It’s official: I’m a grown-up. After a couple years of wondering when I would get there, how I would know, if I would like it, I suddenly happened upon it. Earlier this fall I thought I was there when I spent a full week debating whether to buy a Brita water filter, doing cost-benefit analyses between the pitcher and bottled water while standing in the beverage aisle. Clearly though, I hadn’t fully arrived, as I forgot to factor in the monthly purchase of new filters, which would have skewed my analysis in the opposite direction. But last week this new life stage came and left no room for uncertainty. How did I know? Brussels sprouts. That’s right, I bought and cooked and ate them, all with no prodding from someone older and healthier than I.

Here in my little corner of Bulgaria, green vegetables are scarce at this time of year. Do not be deceived by the garden bounty photos from the canning post. I began feeling some withdrawal around mid-October, as the last of the tomatoes and zucchini dried up, losing market space to dirt-caked, imposing root vegetables. Occasionally there would be a few wrinkly heads of broccoli in the grocery store next to the romaine lettuce. But right now we’re mostly down to potatoes, turnips, and some other tubers that I have no idea what to do with. I have mostly been going with frozen spinach and carrots, but the grand balance of my diet has been tipped more heavily toward cookies.

Then last week I was at the store, and there was a crate full of sprouts. I picked up a box, looked them over skeptically, and put it back down. I’m not that desperate, I thought, and went along with my shopping. The next day I came back for some milk, and they were still there. Looking over another box, I considered the way that all my internal organs are probably shriveling and plotting to shut down on me while I sleep. I sighed and put it in my basket. Maybe they wouldn’t be as bad as I remembered.

They weren’t. Once home, I cooked roasted them with garlic, the way that all those progressive food bloggers say has transformed their view of Brussels sprouts (or maybe this is reactionary, not progressive, since it uses an oven instead of a microwave). It didn’t exactly transform them into cotton candy in the oven, but I did eat far more sprouts than I ever have in one sitting before, without even throwing any away. This is something no child does for herself, so I was left to conclude that I had cast off the ways of my youth. Yes, all my older family members should feel free to applaud quietly at their computers. It’s been a big week.
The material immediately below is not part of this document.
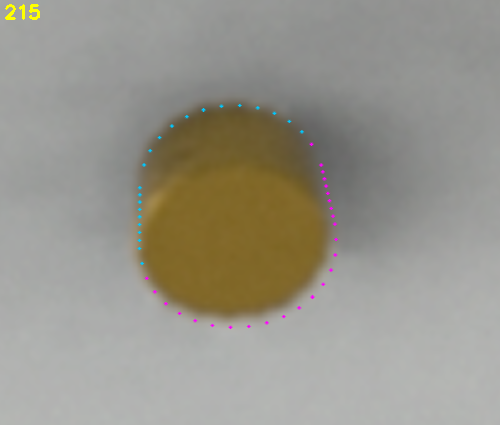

Now that I have reached this milestone, I’m not really sure how to handle it. I spent tonight baking and knitting (truly), but my guess is that’s jumping a little too far ahead in life. So what do I do next? Open an IRA? Host a Tupperware party? Get a mullet? I already feel old at work when I realize that my students did not grow up arguing over which Backstreet Boy was the cutest. (Obviously Nick won then, but Brian is the clear choice in retrospect. He has a dreamily stable career and family life.) I don’t even know the names of the One Direction boys. On the other hand, my mom made the comment over winter break that I have been 30 since I was 3, so maybe I have been here my whole life anyway. Either way, bring on the grown-up vegetables. I can handle them … unless, of course, they are mushrooms. Then I would rather be sent to time out.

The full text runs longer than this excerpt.